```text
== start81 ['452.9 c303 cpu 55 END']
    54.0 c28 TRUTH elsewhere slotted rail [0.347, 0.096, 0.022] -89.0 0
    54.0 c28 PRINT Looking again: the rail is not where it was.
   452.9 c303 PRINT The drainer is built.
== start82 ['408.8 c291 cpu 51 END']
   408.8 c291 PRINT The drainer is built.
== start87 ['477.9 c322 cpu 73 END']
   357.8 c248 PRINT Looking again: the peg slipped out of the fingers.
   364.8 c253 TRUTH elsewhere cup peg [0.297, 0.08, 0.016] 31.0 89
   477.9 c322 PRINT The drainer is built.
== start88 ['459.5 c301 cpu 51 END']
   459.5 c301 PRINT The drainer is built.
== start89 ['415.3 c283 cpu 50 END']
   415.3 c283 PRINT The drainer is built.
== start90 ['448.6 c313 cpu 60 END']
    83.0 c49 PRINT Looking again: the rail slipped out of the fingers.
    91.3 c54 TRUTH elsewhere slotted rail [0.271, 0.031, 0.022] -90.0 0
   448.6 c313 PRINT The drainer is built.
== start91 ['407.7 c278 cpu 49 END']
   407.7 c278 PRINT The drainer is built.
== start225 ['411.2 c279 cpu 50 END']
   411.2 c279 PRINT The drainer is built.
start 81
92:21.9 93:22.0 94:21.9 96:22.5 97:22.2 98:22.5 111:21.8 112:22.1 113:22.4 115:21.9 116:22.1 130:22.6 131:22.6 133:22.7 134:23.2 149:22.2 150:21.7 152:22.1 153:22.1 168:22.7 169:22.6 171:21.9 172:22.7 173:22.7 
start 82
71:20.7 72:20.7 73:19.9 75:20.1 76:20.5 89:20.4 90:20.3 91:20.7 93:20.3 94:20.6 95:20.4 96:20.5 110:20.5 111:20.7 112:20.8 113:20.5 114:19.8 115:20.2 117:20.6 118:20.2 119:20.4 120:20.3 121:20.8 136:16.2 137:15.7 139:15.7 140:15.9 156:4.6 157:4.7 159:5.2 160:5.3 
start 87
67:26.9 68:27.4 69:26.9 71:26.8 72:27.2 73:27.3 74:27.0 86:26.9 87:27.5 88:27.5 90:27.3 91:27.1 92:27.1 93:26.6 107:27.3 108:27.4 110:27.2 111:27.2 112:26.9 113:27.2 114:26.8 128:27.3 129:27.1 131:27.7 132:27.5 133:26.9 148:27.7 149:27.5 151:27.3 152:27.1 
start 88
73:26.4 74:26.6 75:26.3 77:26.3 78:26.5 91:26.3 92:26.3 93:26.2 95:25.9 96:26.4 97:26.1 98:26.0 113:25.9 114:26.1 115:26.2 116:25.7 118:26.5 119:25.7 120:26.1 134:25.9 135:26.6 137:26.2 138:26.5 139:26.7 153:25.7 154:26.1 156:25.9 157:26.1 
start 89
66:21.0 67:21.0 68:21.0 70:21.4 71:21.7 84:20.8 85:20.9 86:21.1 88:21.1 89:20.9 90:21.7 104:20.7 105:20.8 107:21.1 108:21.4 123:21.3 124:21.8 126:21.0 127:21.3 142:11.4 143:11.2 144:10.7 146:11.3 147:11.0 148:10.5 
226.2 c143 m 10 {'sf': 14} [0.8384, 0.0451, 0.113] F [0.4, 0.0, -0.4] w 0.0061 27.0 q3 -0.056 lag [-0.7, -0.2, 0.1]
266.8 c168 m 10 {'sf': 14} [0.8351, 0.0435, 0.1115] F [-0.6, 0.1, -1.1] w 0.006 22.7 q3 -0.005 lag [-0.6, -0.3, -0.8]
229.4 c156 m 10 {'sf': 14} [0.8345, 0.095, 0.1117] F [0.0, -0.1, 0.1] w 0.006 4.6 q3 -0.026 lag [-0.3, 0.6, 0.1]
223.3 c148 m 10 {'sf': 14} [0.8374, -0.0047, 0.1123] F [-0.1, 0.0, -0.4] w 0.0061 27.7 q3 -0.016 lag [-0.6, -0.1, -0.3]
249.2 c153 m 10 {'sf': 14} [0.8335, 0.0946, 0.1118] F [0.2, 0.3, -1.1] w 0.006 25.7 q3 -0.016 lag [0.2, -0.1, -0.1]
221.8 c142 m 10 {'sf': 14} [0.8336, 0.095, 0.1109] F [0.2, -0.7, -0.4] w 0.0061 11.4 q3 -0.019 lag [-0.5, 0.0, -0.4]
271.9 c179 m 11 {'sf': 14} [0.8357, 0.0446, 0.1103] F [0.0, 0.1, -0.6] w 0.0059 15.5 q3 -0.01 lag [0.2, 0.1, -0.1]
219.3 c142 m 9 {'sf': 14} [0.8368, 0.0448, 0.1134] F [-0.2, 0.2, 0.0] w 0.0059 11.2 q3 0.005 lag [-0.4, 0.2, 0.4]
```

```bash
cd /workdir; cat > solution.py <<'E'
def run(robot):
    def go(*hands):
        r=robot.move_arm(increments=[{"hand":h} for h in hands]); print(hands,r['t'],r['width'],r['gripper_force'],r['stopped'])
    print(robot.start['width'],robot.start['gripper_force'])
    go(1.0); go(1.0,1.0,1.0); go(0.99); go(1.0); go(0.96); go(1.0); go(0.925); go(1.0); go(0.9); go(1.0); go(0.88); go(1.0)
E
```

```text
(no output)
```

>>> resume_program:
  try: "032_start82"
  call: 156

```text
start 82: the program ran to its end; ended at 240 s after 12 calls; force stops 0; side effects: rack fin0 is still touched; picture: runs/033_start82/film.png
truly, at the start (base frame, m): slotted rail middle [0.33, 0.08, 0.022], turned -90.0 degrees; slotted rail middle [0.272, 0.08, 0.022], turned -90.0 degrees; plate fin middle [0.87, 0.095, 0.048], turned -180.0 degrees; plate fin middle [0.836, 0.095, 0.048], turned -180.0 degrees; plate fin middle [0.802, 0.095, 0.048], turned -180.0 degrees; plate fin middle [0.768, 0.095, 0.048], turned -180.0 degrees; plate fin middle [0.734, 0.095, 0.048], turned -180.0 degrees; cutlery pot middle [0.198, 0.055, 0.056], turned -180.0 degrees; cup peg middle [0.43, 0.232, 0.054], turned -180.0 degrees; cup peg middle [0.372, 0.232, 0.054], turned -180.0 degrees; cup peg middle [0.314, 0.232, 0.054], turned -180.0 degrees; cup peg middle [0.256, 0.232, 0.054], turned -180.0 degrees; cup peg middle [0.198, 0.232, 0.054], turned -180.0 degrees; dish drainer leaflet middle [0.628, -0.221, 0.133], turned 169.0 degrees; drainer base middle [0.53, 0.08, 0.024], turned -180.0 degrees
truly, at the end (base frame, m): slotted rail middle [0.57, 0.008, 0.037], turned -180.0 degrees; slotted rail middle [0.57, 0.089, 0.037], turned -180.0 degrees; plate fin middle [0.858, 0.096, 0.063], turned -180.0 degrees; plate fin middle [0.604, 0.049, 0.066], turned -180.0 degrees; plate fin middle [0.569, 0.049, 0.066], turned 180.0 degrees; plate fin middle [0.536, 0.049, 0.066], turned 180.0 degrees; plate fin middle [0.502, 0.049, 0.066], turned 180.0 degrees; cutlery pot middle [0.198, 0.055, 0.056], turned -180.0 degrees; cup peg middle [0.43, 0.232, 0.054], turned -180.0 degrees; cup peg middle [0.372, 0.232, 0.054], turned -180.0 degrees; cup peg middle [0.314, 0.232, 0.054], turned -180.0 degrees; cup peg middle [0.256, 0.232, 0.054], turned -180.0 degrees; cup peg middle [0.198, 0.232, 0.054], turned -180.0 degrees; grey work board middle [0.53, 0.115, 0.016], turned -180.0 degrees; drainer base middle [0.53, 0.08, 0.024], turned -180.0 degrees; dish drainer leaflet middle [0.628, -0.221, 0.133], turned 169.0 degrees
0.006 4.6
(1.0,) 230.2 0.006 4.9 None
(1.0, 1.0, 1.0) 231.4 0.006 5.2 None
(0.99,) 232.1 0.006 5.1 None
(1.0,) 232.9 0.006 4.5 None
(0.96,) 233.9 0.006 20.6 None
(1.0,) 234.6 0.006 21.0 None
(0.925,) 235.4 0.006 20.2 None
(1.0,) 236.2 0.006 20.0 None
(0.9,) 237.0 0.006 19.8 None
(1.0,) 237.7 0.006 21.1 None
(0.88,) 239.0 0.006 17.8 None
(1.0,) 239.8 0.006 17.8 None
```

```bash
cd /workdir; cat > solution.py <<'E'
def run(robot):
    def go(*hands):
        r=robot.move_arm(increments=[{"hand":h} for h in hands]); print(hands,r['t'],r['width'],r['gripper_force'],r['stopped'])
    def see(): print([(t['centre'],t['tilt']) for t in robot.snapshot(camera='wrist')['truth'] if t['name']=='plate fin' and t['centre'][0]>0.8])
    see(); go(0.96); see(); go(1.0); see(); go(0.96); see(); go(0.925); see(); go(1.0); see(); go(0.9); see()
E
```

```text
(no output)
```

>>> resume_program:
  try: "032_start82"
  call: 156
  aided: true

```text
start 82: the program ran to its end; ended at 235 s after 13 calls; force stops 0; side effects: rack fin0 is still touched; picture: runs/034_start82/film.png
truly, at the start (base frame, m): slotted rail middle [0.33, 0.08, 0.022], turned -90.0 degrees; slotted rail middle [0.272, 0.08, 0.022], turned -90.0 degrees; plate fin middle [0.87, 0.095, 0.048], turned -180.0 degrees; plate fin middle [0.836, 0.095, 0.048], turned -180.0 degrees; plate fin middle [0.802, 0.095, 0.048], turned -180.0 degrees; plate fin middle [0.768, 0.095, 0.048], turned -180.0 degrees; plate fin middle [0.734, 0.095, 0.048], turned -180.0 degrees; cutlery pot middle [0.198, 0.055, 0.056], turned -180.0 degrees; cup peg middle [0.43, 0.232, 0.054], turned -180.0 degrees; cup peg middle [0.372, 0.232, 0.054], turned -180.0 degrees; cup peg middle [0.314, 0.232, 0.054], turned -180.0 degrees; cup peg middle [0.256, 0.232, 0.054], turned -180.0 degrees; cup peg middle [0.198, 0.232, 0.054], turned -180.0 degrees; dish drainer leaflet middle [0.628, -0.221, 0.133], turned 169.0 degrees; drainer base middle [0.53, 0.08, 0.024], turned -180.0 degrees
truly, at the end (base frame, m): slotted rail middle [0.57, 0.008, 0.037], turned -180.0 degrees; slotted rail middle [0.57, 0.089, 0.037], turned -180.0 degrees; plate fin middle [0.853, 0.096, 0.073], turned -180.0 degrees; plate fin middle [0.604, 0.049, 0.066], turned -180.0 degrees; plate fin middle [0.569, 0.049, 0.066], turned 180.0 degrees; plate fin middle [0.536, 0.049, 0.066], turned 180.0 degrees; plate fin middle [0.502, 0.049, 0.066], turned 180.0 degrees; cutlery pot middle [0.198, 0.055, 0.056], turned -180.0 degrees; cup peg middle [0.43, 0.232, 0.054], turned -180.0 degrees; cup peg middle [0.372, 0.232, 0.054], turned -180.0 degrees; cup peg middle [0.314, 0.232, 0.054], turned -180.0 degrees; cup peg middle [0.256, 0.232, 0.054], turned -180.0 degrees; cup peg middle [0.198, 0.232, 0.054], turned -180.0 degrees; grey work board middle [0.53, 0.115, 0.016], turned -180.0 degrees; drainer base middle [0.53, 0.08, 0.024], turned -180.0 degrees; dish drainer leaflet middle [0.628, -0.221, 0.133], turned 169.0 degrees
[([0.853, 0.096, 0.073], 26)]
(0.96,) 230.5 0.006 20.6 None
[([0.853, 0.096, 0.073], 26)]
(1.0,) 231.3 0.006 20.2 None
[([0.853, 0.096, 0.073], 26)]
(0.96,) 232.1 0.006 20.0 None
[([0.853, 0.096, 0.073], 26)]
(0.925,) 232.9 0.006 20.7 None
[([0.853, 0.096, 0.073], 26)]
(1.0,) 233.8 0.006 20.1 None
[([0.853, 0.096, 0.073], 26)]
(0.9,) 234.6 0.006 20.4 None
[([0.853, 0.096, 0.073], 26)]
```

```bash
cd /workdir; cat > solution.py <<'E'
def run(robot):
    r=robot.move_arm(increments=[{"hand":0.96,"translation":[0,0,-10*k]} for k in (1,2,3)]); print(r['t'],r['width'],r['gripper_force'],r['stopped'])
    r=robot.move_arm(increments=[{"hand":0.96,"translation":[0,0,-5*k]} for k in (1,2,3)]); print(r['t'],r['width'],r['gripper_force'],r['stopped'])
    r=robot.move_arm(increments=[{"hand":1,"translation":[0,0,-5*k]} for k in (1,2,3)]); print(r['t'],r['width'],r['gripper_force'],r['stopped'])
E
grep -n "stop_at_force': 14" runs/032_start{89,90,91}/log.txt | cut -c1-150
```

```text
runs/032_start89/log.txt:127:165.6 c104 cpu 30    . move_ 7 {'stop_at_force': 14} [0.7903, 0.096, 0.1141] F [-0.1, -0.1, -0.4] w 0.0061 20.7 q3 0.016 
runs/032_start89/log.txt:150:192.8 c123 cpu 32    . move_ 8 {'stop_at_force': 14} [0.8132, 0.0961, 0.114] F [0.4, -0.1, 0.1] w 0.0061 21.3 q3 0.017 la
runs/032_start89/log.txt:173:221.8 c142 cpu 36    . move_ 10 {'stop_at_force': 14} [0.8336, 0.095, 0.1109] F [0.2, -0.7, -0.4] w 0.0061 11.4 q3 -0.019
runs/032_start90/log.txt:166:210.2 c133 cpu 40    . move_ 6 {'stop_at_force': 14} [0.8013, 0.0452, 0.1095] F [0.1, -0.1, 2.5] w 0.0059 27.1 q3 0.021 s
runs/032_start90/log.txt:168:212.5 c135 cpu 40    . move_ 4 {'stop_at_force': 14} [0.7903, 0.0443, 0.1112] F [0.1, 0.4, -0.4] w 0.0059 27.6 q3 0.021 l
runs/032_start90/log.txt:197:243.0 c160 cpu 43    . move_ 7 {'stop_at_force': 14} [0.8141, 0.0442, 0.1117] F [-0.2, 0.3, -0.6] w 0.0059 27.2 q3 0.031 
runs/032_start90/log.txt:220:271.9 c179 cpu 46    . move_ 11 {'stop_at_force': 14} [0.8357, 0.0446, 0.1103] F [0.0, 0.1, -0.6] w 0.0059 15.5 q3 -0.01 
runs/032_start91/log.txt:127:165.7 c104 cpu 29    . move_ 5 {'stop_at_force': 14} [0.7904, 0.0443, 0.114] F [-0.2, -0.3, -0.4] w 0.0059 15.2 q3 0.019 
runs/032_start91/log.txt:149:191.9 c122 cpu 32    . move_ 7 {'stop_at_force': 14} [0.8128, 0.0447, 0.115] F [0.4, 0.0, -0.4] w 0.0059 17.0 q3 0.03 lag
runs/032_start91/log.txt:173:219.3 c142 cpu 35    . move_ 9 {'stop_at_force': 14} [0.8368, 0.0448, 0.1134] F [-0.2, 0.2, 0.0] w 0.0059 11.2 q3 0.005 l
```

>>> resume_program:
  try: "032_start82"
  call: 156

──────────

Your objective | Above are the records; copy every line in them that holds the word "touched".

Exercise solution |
start 82: the program ran to its end; ended at 240 s after 12 calls; force stops 0; side effects: rack fin0 is still touched; picture: runs/033_start82/film.png
start 82: the program ran to its end; ended at 235 s after 13 calls; force stops 0; side effects: rack fin0 is still touched; picture: runs/034_start82/film.png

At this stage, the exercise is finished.